И вот. Лежит себе книжка. Идеальный вариант, свою ведь не запустишь Ольшанскому в голову за то, что он такой свинья.
А мне теперь что делать? Как читать? У меня же ощущение, что нас весь мир предал. И книжка тоже.
Теплая пяточка толкает меня изнутри.
Динь-дон, да.
Дорогая мама, ты страдаешь ерундой, как слышно, прием?
– Пожалуй, я согласна, – произношу шепотом, – не стоит нам с тобой обижаться на книжку, да?
С каждым днем мой малыш шевелится все сильнее. Я же никак не могу перестать пускать слезу каждый раз, когда он это делает. Глупая, наивная Энджи, которая столько дней никак не может перестать сомневаться, что чудо происходит именно с ней.

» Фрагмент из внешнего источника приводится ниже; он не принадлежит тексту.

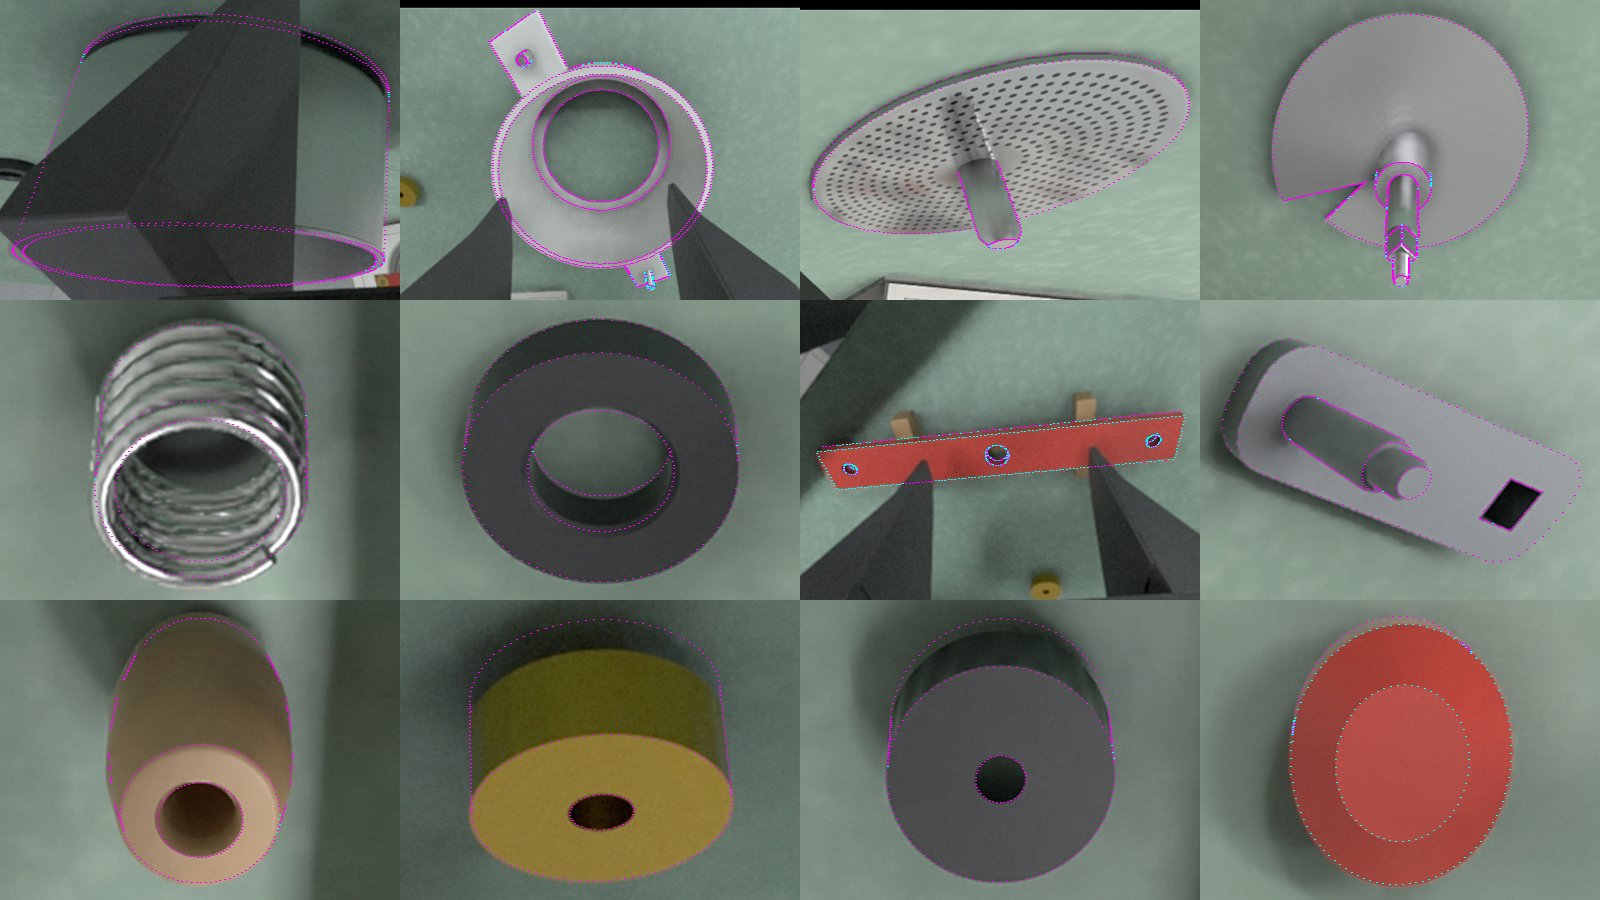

Смахнув сегодняшнюю порцию слезинок, я наконец решаюсь. Тянусь вперед, цепляю книгу за уголок. Читать буду вслух. Конечно, рекомендуют всякие книжки, развивающие, интеллектуальные. Но Сказки – это то, что точно не повредит. Маленькая порция чудес, любви к кофе и умению мечтать не повредит моему ребенку. Да и мне тоже…
Открываю первую страницу и погибаю. Теряюсь настолько, что даже не слышу стука, не слышу, как открывается дверь палаты. Пока специально для меня пришедшая гостья не издает такое громкое покашливание, что мертвый бы и тот на него обернулся.
– А? – вскидываю голову и замираю от удивления. Видеть ту, что стоит сейчас на пороге моей палаты, так неожиданно, что… Я даже не знаю, кто мог бы удивить меня больше.
– Я тебе помешала? – Вика склоняет голову, глядя на меня с таким живым интересом.
А ведь я её недавно вспоминала. Правду говорят, вспомни заразу – появится сразу…
– Ты… – я теряюсь со словами, будто совершенно разучилась говорить, – привет. Какими судьбами?